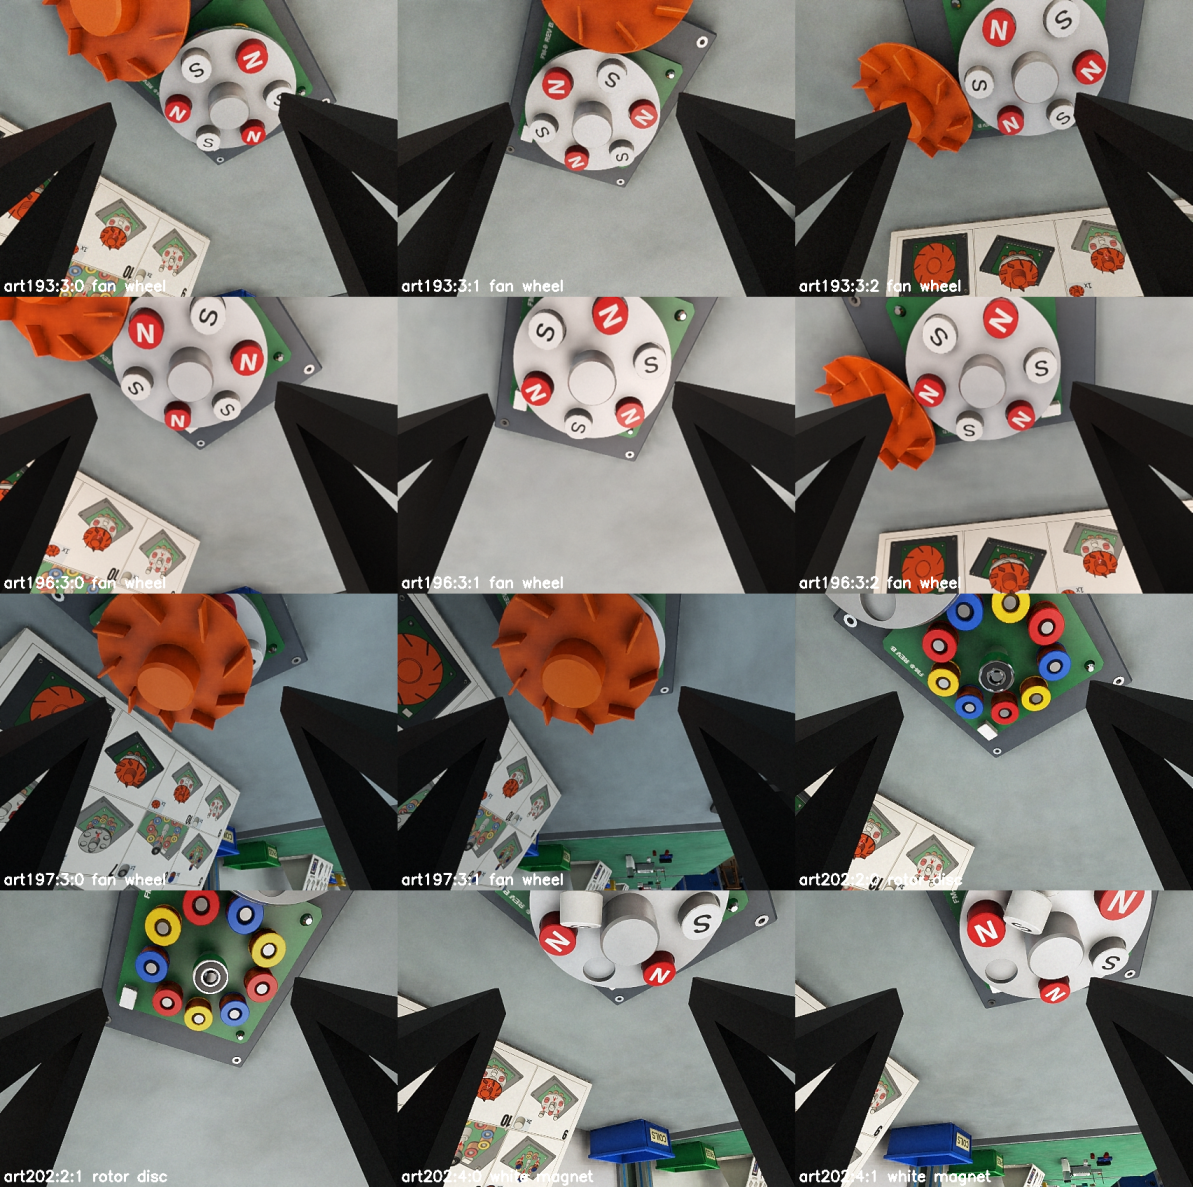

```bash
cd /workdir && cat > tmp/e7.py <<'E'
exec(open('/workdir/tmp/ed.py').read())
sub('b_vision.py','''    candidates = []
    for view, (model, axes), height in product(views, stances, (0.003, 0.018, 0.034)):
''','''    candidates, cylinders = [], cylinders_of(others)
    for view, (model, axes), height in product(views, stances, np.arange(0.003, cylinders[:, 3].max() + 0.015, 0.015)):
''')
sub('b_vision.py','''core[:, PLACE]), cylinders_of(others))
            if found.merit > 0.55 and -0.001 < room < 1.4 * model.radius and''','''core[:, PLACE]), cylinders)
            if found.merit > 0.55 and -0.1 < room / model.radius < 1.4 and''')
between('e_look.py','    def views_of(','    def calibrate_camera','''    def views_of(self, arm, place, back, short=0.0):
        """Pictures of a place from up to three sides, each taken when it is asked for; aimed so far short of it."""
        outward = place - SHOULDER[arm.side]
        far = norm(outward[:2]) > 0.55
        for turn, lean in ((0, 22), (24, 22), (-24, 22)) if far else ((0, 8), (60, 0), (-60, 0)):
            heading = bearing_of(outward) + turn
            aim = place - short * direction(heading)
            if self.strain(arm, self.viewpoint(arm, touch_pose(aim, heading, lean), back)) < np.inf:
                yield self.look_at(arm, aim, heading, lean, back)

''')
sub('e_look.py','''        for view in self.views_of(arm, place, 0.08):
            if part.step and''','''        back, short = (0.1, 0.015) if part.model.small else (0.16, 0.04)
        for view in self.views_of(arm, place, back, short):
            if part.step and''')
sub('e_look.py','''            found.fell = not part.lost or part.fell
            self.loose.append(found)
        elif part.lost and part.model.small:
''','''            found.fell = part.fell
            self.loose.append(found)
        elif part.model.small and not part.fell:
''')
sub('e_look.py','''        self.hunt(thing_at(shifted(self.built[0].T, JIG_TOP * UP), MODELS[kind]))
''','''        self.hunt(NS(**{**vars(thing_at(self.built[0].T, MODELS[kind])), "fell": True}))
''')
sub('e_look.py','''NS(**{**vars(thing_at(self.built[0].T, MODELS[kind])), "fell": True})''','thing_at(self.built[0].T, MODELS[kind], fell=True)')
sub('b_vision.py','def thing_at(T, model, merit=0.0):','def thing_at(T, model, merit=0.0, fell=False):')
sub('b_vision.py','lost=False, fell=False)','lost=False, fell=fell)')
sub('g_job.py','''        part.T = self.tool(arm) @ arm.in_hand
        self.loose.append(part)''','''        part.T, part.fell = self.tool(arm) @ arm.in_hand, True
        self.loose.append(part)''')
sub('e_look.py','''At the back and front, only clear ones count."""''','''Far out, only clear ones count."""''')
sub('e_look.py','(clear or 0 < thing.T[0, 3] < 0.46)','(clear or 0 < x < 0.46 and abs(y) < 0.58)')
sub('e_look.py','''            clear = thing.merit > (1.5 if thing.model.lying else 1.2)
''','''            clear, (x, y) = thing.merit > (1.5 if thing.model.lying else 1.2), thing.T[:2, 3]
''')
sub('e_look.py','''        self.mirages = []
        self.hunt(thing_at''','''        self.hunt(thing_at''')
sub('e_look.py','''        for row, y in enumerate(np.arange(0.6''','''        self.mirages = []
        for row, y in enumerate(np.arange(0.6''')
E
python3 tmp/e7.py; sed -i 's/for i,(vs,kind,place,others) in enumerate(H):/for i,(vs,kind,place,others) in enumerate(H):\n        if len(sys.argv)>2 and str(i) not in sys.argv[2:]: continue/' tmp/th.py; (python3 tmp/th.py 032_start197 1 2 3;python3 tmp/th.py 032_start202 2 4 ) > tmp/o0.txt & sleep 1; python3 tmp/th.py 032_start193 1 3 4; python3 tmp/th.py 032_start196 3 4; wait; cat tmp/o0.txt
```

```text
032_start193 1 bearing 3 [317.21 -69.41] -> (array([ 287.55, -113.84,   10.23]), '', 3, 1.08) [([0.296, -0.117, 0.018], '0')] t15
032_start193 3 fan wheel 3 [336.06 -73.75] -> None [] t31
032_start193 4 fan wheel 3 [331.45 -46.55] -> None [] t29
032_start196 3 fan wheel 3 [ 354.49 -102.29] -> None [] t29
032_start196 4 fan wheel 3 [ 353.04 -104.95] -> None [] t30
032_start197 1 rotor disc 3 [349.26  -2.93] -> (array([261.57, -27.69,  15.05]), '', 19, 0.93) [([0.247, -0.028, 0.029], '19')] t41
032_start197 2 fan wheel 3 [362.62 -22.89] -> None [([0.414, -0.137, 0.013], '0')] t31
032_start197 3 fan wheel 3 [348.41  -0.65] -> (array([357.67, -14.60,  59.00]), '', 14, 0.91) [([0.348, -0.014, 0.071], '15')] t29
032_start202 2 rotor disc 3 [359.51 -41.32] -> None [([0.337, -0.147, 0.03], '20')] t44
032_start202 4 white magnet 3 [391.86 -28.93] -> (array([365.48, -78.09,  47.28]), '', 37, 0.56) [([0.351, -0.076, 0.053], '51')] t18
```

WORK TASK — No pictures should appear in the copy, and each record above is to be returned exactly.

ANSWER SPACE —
```bash
cd /workdir && cat > tmp/e7.py <<'E'
exec(open('/workdir/tmp/ed.py').read())
sub('b_vision.py','''    candidates = []
    for view, (model, axes), height in product(views, stances, (0.003, 0.018, 0.034)):
''','''    candidates, cylinders = [], cylinders_of(others)
    for view, (model, axes), height in product(views, stances, np.arange(0.003, cylinders[:, 3].max() + 0.015, 0.015)):
''')
sub('b_vision.py','''core[:, PLACE]), cylinders_of(others))
            if found.merit > 0.55 and -0.001 < room < 1.4 * model.radius and''','''core[:, PLACE]), cylinders)
            if found.merit > 0.55 and -0.1 < room / model.radius < 1.4 and''')
between('e_look.py','    def views_of(','    def calibrate_camera','''    def views_of(self, arm, place, back, short=0.0):
        """Pictures of a place from up to three sides, each taken when it is asked for; aimed so far short of it."""
        outward = place - SHOULDER[arm.side]
        far = norm(outward[:2]) > 0.55
        for turn, lean in ((0, 22), (24, 22), (-24, 22)) if far else ((0, 8), (60, 0), (-60, 0)):
            heading = bearing_of(outward) + turn
            aim = place - short * direction(heading)
            if self.strain(arm, self.viewpoint(arm, touch_pose(aim, heading, lean), back)) < np.inf:
                yield self.look_at(arm, aim, heading, lean, back)

''')
sub('e_look.py','''        for view in self.views_of(arm, place, 0.08):
            if part.step and''','''        back, short = (0.1, 0.015) if part.model.small else (0.16, 0.04)
        for view in self.views_of(arm, place, back, short):
            if part.step and''')
sub('e_look.py','''            found.fell = not part.lost or part.fell
            self.loose.append(found)
        elif part.lost and part.model.small:
''','''            found.fell = part.fell
            self.loose.append(found)
        elif part.model.small and not part.fell:
''')
sub('e_look.py','''        self.hunt(thing_at(shifted(self.built[0].T, JIG_TOP * UP), MODELS[kind]))
''','''        self.hunt(NS(**{**vars(thing_at(self.built[0].T, MODELS[kind])), "fell": True}))
''')
sub('e_look.py','''NS(**{**vars(thing_at(self.built[0].T, MODELS[kind])), "fell": True})''','thing_at(self.built[0].T, MODELS[kind], fell=True)')
sub('b_vision.py','def thing_at(T, model, merit=0.0):','def thing_at(T, model, merit=0.0, fell=False):')
sub('b_vision.py','lost=False, fell=False)','lost=False, fell=fell)')
sub('g_job.py','''        part.T = self.tool(arm) @ arm.in_hand
        self.loose.append(part)''','''        part.T, part.fell = self.tool(arm) @ arm.in_hand, True
        self.loose.append(part)''')
sub('e_look.py','''At the back and front, only clear ones count."""''','''Far out, only clear ones count."""''')
sub('e_look.py','(clear or 0 < thing.T[0, 3] < 0.46)','(clear or 0 < x < 0.46 and abs(y) < 0.58)')
sub('e_look.py','''            clear = thing.merit > (1.5 if thing.model.lying else 1.2)
''','''            clear, (x, y) = thing.merit > (1.5 if thing.model.lying else 1.2), thing.T[:2, 3]
''')
sub('e_look.py','''        self.mirages = []
        self.hunt(thing_at''','''        self.hunt(thing_at''')
sub('e_look.py','''        for row, y in enumerate(np.arange(0.6''','''        self.mirages = []
        for row, y in enumerate(np.arange(0.6''')
E
python3 tmp/e7.py; sed -i 's/for i,(vs,kind,place,others) in enumerate(H):/for i,(vs,kind,place,others) in enumerate(H):\n        if len(sys.argv)>2 and str(i) not in sys.argv[2:]: continue/' tmp/th.py; (python3 tmp/th.py 032_start197 1 2 3;python3 tmp/th.py 032_start202 2 4 ) > tmp/o0.txt & sleep 1; python3 tmp/th.py 032_start193 1 3 4; python3 tmp/th.py 032_start196 3 4; wait; cat tmp/o0.txt
```

```text
032_start193 1 bearing 3 [317.21 -69.41] -> (array([ 287.55, -113.84,   10.23]), '', 3, 1.08) [([0.296, -0.117, 0.018], '0')] t15
032_start193 3 fan wheel 3 [336.06 -73.75] -> None [] t31
032_start193 4 fan wheel 3 [331.45 -46.55] -> None [] t29
032_start196 3 fan wheel 3 [ 354.49 -102.29] -> None [] t29
032_start196 4 fan wheel 3 [ 353.04 -104.95] -> None [] t30
032_start197 1 rotor disc 3 [349.26  -2.93] -> (array([261.57, -27.69,  15.05]), '', 19, 0.93) [([0.247, -0.028, 0.029], '19')] t41
032_start197 2 fan wheel 3 [362.62 -22.89] -> None [([0.414, -0.137, 0.013], '0')] t31
032_start197 3 fan wheel 3 [348.41  -0.65] -> (array([357.67, -14.60,  59.00]), '', 14, 0.91) [([0.348, -0.014, 0.071], '15')] t29
032_start202 2 rotor disc 3 [359.51 -41.32] -> None [([0.337, -0.147, 0.03], '20')] t44
032_start202 4 white magnet 3 [391.86 -28.93] -> (array([365.48, -78.09,  47.28]), '', 37, 0.56) [([0.351, -0.076, 0.053], '51')] t18
```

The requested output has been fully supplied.